A Sermon for the Tenth Sunday after Pentecost

Gracious God, take our minds and think through them;

take our hands and work through them;

take our hearts and set them on fire.

Amen.

 

The beginning of Luke’s Gospel proclaims that Jesus will “guide our feet into the way of peace” (1:79).  Near the end of the Gospel, the resurrected Jesus appears among his friends and offers a benediction of peace (24:36).[1]

Within those bookends, how are we to understand Jesus’ statement that he brings “fire to the earth (12:49), and division, not peace?  How can the one who tells a parable of reconciliation between father and son, be the same one who sets parents against their children and children against their parents?  In light of his own example, and the testimony of his preaching throughout the Gospel, what can Jesus’ words of division possibly mean?

This is a question that theologians have struggled with for centuries.  Some have used Jesus’ words as a warrant for just-war theory in the face of very real clashes between and among nations – providing a “divine sanction” for their violence and struggles for power.

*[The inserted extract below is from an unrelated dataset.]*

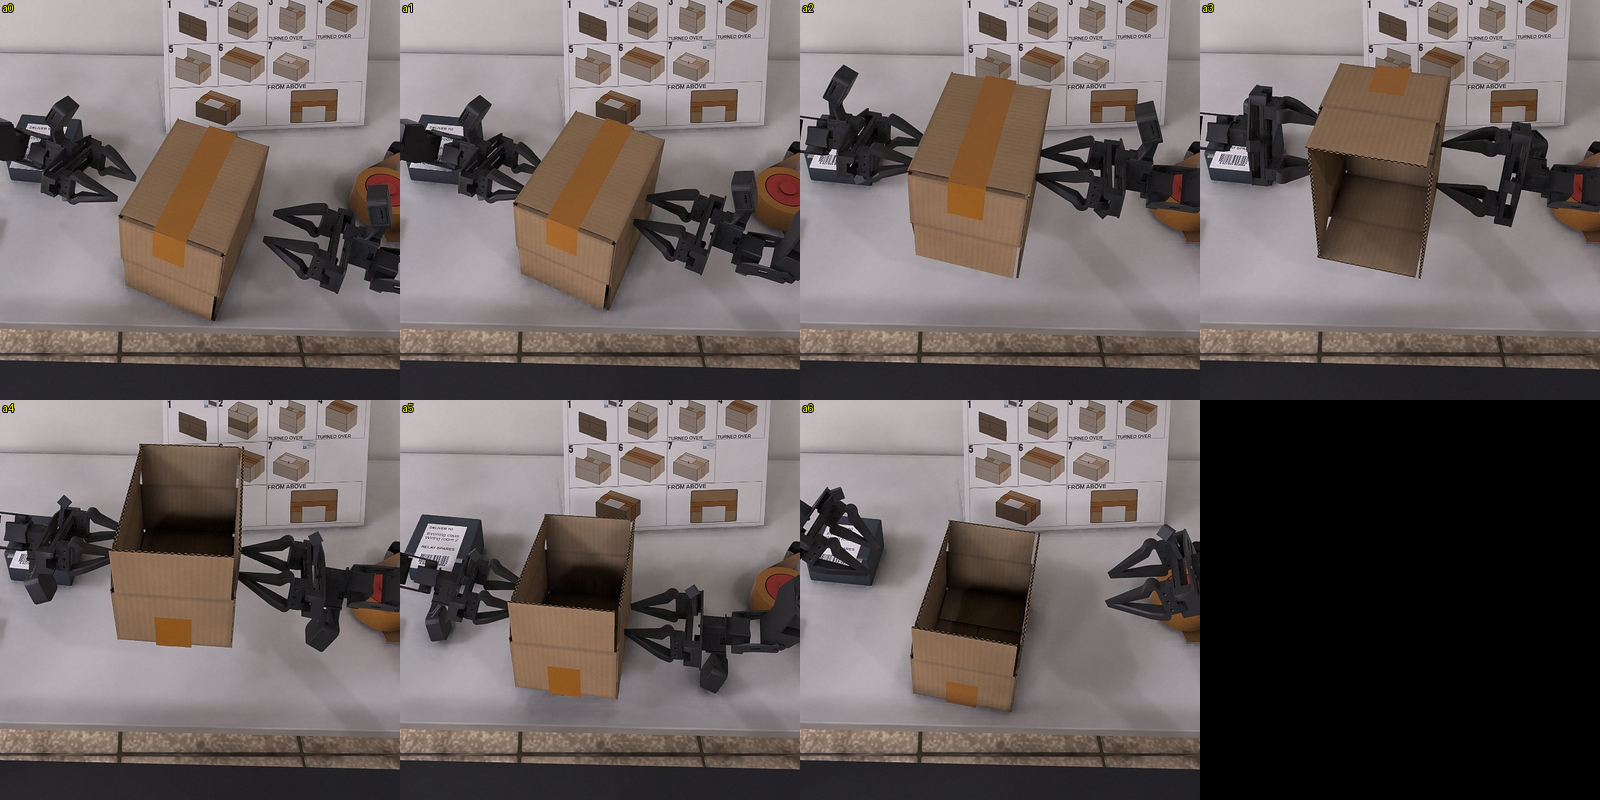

Others have seen in the juxtaposition of parent and child a description of the division that occurs between believers and unbelievers – setting a firm dichotomy of saved and unsaved.

And still others have suggested a symbolic interpretation, in which the parent-child conflict represents the division, within each of us ourselves, between the mind and our passions – as rational thought seeks to overpower the impulses of sin.

These various responses to the apparent contradiction between Jesus’ declaration of division, on the one hand, and his overarching message of reconciliation and peace throughout the Gospel, on the other, show how difficult it is to pin down just one meaning – and it’s not just that central theological message that is difficult to pin down, it’s also the details.

For example, was the fire Jesus brought a baptism of fire like the Holy Spirit at Pentecost, burning in the hearts and upon the heads of believers – enflaming them to mighty deeds of faithfulness?  Was it, rather, the refiner’s fire, burning away the chaff of sin or the fruitless branches that don’t bear fruit?  Or was it the fire of judgement, raining down from heaven upon the heads of God’s enemies?

It is easy to wander down these paths of theological pondering, chasing details until you realize you’ve ended up with your nose in a corner and no closer to God.  And so perhaps the dilemmas and tensions in this passage cannot, and should not, be completely resolved.

Instead this passage may best understood in light of the totality of the gospel story, and in the interplay between the ways of God and the realities of human history.  In that light, one could say the passage is descriptive rather than prescriptive.

That is, it is not Jesus’ purpose to set children against their parents, or parents against their children, but that this sort of rupture can be the result of how Christ’s presence in our lives changes us – when the old status quo is disrupted.

Remember the parable of the prodigal son?  That is a story about reconciliation between a long estranged younger son and his father.  Yet their reconciliation bears the seeds of rupture in relationship between the father and the older son – one that depended on an old status quo.

We do not always appreciate the great reversals found in the gospels.  We don’t like it when those we deem undeserving receive the abundant grace promised to all.  We want others to be punished for their sins, while we expect to be welcomed into the embrace of God in eternal life.  As the old saying goes, nobody expects to see their enemies in heaven.

But what these reversals teach us, what passages like today’s can show us, is that God can’t be put into a box and tamed for our purposes so that we can maintain our comfortable status quo.

God is not an epidural, numbing us to the complexity of life – God is a midwife, someone sitting next to us and saying push.[2]

There is pain in life, but we’ll get through it – and God will be with us the whole way.  And at the end, it won’t be in vain – we will hold new life in our hands because of our faithfulness and willingness to be transformed.

That is the promise that is woven throughout the gospels – in stories of peace and reconciliation and in stories of division and fire:  God is always calling us to new life in him, not always in the ways we expect or would prefer, but always abiding with us in love.

The choice we face every day, and always, is whether we will accept this call into new life with God at the center, or will instead take shelter in the comfort in the status quo the world offers.

My prayer is that we may have boldness of faith to follow Christ with courage and perseverance.

 

~ Amen ~

[1] Much of this sermon is adapted from Feasting on the Word, Year C, Volume 3, Theological Perspective.